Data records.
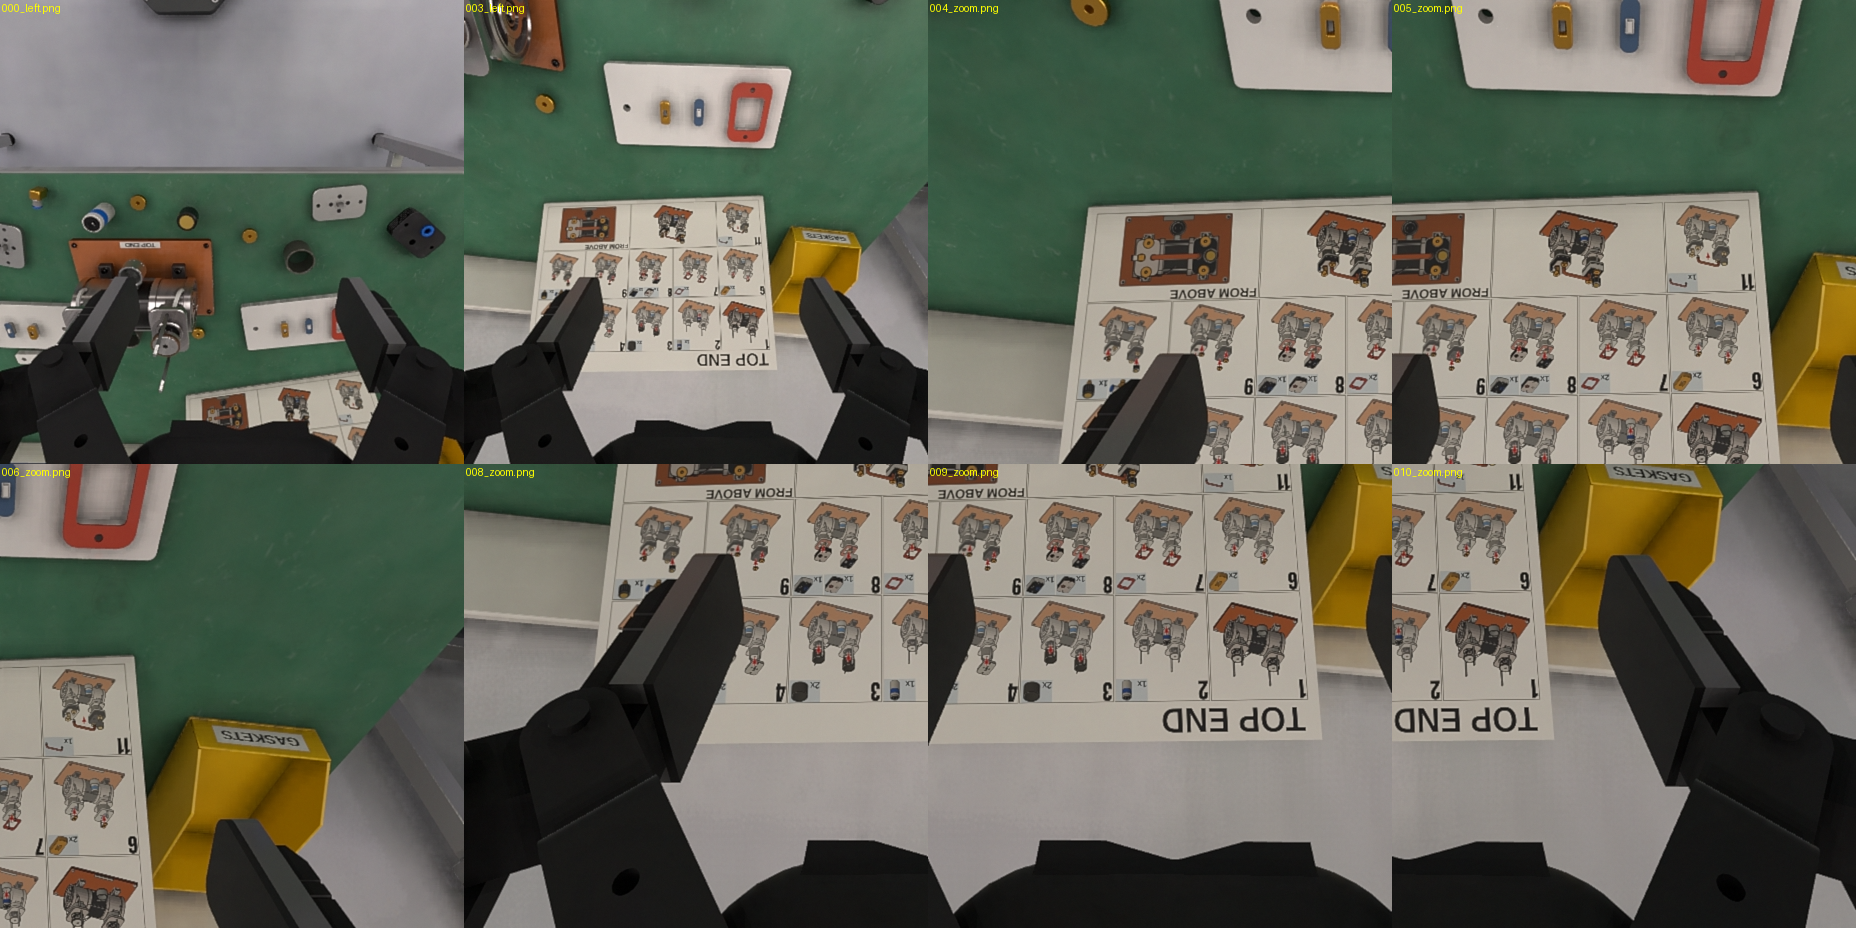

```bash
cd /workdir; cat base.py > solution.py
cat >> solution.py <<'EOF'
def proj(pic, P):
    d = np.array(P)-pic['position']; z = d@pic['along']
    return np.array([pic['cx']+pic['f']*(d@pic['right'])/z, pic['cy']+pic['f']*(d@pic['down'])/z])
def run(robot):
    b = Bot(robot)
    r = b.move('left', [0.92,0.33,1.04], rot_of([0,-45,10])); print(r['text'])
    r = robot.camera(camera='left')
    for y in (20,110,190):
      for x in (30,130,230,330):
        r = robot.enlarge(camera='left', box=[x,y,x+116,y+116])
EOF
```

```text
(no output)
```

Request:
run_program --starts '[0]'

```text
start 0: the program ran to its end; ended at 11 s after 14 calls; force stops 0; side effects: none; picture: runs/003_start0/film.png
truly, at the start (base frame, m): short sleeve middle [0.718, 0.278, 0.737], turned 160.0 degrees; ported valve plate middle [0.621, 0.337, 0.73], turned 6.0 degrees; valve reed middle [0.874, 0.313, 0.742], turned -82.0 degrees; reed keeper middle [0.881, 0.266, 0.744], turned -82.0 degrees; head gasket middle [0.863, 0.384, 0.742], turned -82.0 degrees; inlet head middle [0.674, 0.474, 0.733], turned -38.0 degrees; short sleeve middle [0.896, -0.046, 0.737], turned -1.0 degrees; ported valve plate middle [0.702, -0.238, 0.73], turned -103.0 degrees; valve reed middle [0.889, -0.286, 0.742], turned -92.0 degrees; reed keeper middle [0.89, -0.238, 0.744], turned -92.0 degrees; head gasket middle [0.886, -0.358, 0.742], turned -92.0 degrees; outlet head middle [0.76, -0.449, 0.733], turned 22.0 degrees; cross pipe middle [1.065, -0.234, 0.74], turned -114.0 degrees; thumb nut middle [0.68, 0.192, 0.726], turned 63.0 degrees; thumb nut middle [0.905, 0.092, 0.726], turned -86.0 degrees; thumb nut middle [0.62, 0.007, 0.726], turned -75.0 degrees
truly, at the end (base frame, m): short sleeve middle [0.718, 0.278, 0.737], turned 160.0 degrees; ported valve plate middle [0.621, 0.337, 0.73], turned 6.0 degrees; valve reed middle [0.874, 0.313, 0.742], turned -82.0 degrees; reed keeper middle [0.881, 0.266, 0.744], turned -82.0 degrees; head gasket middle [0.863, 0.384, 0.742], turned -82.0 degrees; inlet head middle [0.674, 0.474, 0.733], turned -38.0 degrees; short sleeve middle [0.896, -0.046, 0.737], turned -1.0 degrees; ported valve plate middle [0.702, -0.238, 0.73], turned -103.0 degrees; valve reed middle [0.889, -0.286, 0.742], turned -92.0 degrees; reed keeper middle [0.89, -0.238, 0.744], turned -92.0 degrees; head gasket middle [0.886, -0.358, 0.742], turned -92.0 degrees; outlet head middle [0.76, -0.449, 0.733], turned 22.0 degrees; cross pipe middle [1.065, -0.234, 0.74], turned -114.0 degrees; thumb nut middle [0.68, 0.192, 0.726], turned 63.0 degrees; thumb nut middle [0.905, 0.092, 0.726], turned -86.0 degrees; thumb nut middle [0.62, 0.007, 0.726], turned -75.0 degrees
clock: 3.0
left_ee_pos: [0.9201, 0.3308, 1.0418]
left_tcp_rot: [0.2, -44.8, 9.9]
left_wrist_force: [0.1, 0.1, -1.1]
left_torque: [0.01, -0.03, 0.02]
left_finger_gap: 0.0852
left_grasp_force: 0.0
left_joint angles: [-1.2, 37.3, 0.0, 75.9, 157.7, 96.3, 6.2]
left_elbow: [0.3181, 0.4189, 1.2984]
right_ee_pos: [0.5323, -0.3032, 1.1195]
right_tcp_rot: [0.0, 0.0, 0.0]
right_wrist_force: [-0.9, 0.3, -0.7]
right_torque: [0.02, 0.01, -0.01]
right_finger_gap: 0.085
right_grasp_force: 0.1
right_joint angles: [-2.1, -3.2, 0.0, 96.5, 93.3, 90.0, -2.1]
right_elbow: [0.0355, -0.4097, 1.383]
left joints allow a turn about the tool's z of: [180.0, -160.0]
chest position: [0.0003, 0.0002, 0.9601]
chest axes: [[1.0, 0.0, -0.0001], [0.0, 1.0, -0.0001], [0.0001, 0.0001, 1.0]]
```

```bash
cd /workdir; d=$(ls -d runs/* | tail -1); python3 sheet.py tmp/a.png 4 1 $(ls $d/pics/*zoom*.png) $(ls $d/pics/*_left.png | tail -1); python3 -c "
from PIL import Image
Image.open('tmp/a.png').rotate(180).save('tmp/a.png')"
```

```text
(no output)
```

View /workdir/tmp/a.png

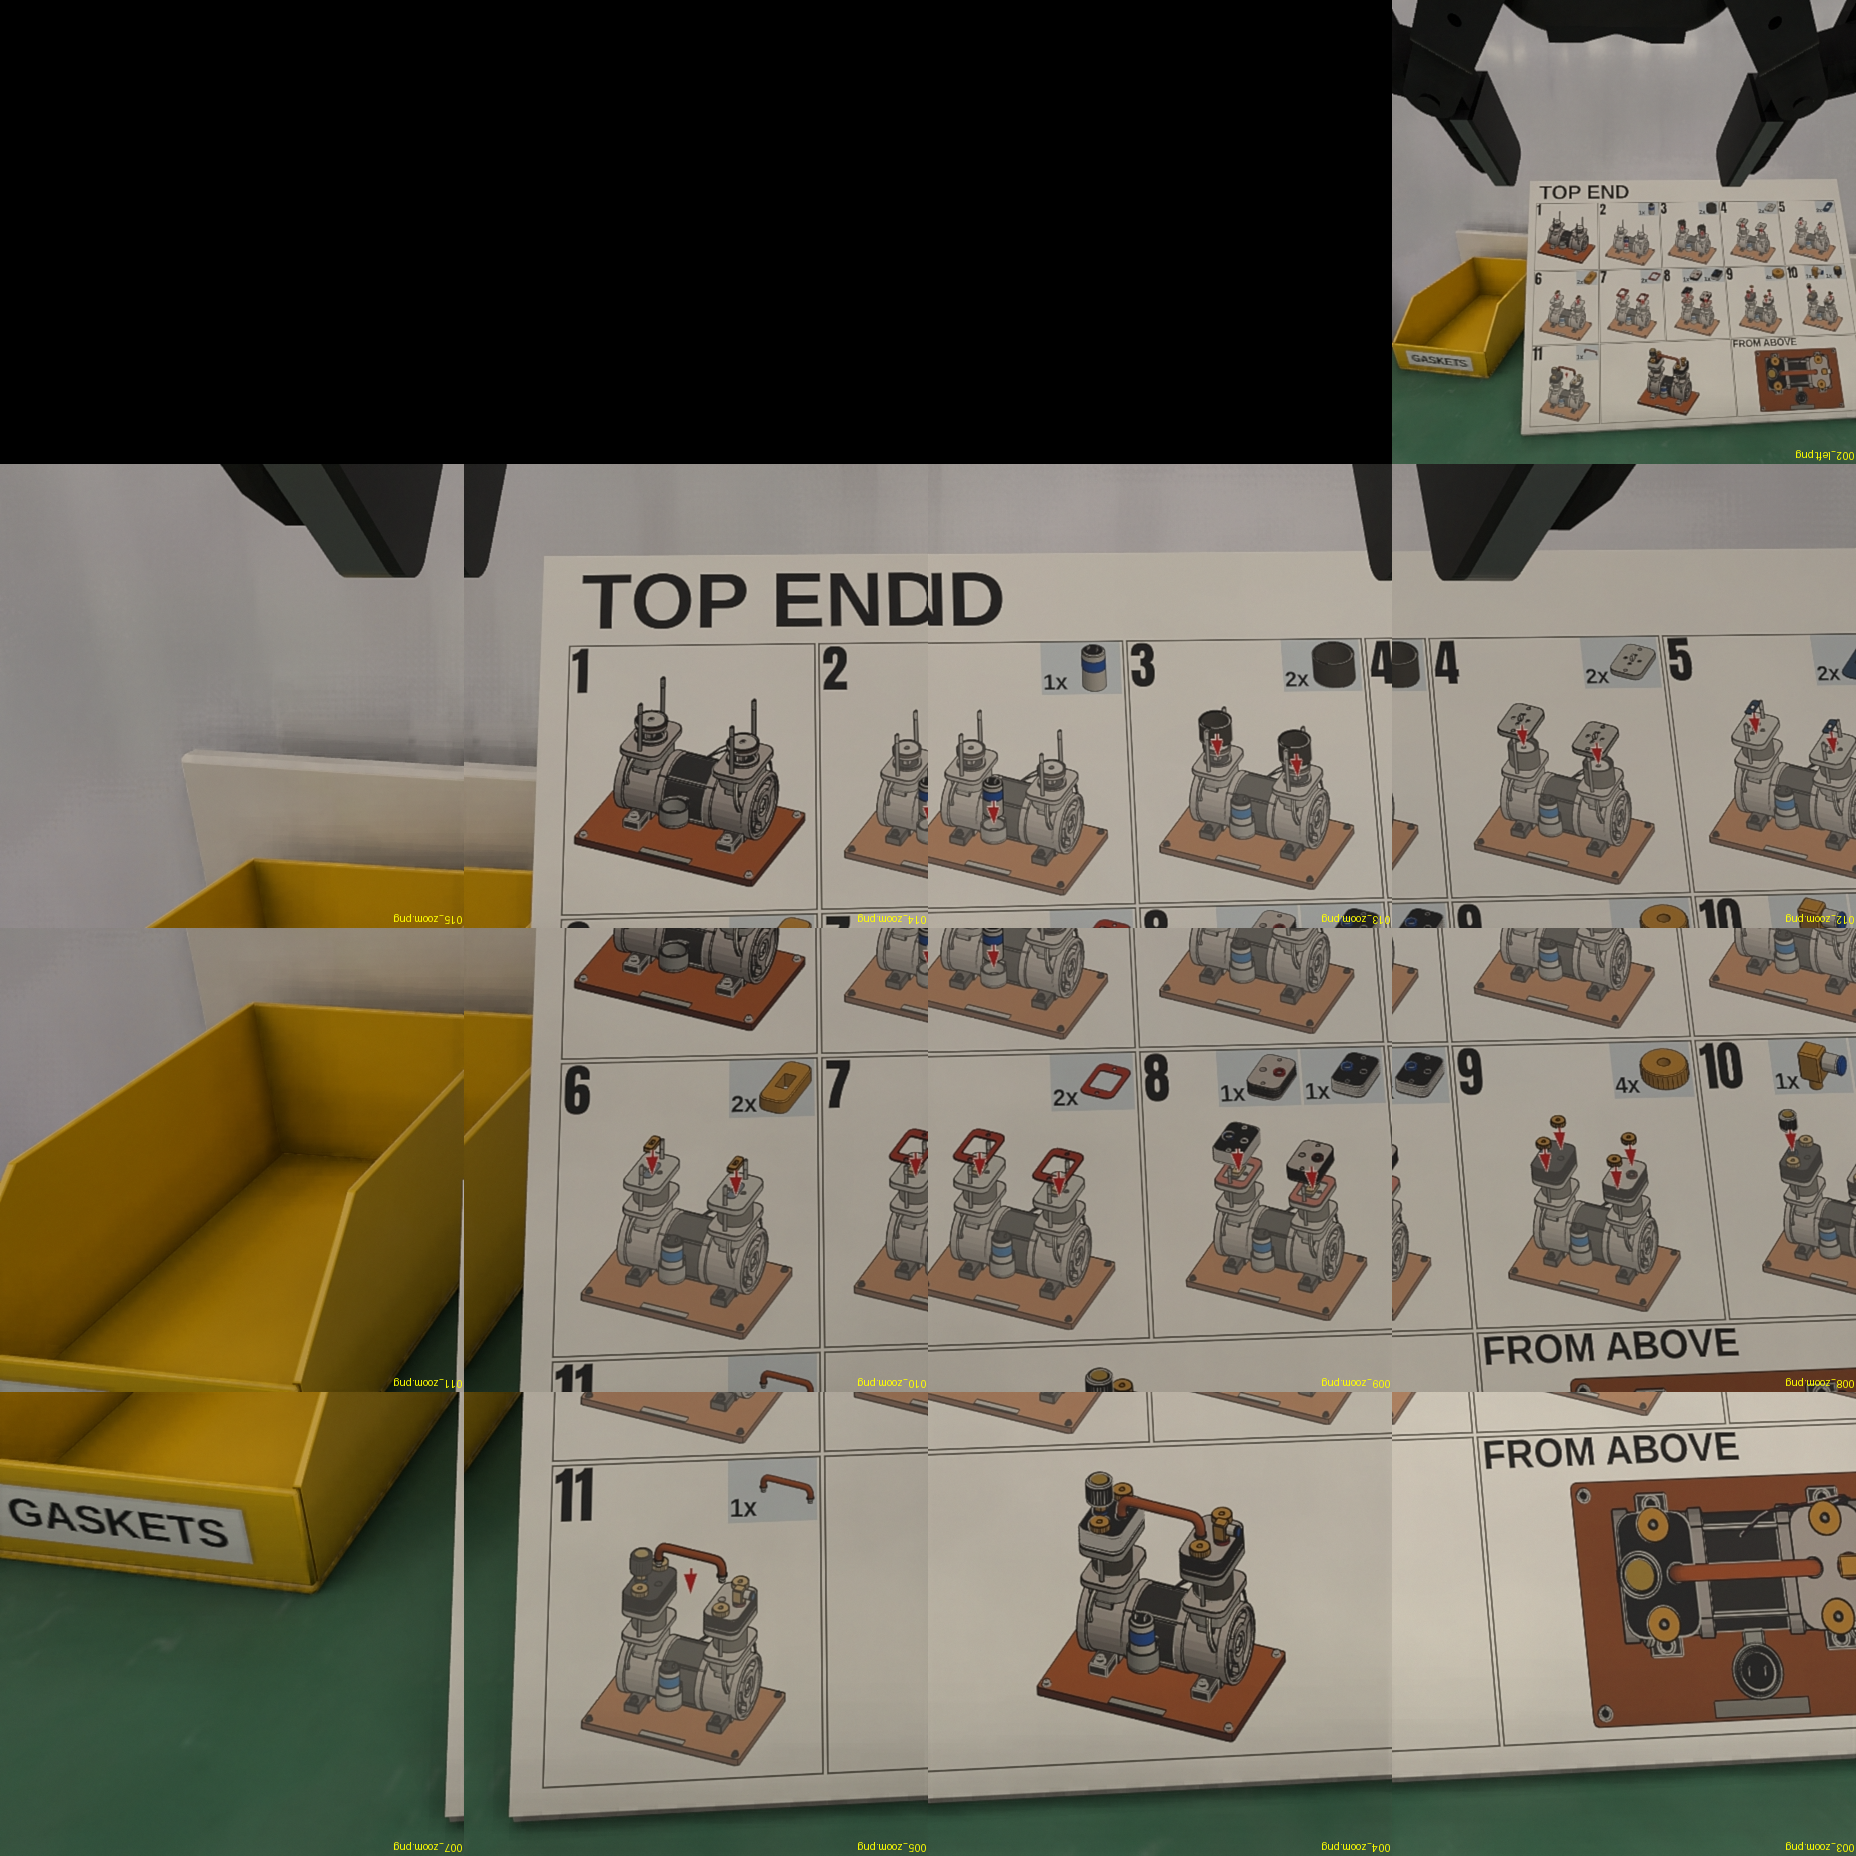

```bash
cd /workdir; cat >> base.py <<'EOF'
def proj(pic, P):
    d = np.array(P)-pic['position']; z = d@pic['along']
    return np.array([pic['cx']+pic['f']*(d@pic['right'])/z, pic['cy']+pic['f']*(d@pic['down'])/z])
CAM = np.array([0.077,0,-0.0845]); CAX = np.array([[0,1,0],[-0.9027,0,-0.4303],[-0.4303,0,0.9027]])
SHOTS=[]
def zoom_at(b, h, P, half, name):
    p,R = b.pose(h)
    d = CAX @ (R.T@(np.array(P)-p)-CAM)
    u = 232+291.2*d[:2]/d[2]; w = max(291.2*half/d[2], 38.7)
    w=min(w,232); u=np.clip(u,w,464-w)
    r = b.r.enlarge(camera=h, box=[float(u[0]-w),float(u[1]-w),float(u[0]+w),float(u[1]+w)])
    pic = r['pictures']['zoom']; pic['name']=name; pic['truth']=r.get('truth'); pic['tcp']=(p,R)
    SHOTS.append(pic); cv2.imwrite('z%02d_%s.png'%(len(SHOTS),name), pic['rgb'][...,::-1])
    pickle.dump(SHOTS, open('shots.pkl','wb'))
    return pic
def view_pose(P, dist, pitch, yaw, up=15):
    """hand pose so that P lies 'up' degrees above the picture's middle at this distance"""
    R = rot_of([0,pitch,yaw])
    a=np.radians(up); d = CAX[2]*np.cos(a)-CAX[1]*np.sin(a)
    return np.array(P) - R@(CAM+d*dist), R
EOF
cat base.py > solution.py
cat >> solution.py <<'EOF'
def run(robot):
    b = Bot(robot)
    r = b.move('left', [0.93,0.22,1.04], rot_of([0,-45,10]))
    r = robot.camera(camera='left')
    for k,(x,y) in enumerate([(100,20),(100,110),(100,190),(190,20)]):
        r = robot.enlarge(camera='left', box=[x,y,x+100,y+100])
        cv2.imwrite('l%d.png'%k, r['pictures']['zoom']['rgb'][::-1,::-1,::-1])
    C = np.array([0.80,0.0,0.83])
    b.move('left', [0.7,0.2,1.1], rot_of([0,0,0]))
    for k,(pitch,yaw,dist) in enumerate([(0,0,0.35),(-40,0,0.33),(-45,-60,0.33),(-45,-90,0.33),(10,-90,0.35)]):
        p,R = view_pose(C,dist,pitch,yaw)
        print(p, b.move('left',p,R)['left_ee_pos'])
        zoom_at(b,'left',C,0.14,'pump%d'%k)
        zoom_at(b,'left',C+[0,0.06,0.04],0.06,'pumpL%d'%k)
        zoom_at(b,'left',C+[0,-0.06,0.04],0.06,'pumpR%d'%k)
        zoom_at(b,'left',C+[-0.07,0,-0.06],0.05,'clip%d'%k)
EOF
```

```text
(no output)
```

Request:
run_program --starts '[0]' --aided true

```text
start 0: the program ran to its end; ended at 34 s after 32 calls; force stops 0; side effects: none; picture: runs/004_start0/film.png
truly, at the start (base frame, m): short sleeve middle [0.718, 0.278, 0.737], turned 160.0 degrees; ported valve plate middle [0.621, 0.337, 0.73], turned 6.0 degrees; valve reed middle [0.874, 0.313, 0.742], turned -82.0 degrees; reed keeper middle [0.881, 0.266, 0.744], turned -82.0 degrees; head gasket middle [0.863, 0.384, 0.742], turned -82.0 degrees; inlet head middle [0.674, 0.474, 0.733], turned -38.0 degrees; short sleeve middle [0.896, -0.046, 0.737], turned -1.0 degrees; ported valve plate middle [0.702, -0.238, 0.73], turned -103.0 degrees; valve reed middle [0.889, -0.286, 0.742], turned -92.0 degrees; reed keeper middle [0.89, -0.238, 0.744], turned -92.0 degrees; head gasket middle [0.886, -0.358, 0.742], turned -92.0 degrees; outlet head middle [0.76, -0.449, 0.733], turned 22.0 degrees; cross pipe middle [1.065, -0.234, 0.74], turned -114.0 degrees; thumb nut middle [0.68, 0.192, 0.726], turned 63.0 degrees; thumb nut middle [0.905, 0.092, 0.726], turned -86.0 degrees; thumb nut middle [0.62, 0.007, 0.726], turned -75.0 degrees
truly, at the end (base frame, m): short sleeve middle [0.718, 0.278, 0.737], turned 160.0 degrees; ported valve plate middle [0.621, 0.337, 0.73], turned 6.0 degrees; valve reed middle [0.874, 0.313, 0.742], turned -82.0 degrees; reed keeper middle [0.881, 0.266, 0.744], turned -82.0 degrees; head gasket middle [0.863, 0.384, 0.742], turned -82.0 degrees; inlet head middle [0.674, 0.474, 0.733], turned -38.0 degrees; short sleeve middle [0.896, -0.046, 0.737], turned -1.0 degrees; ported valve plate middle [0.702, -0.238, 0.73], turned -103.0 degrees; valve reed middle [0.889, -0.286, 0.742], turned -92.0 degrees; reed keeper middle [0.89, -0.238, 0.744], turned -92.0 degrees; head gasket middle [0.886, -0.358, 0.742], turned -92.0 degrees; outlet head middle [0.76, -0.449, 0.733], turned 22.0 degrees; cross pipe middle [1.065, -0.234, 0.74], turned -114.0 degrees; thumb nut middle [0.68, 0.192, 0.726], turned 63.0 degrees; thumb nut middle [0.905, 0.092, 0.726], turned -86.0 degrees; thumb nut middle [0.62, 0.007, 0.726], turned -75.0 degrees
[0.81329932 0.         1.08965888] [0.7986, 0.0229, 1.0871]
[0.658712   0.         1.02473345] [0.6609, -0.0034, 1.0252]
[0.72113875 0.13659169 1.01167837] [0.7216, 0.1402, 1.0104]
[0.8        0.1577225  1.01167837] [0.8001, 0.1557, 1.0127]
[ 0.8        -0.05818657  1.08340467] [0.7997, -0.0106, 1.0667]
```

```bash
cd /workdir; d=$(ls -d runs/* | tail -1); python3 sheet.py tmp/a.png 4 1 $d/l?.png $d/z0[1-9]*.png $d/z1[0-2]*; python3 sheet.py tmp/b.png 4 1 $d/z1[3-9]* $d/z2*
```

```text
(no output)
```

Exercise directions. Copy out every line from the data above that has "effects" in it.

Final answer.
start 0: the program ran to its end; ended at 11 s after 14 calls; force stops 0; side effects: none; picture: runs/003_start0/film.png
start 0: the program ran to its end; ended at 34 s after 32 calls; force stops 0; side effects: none; picture: runs/004_start0/film.png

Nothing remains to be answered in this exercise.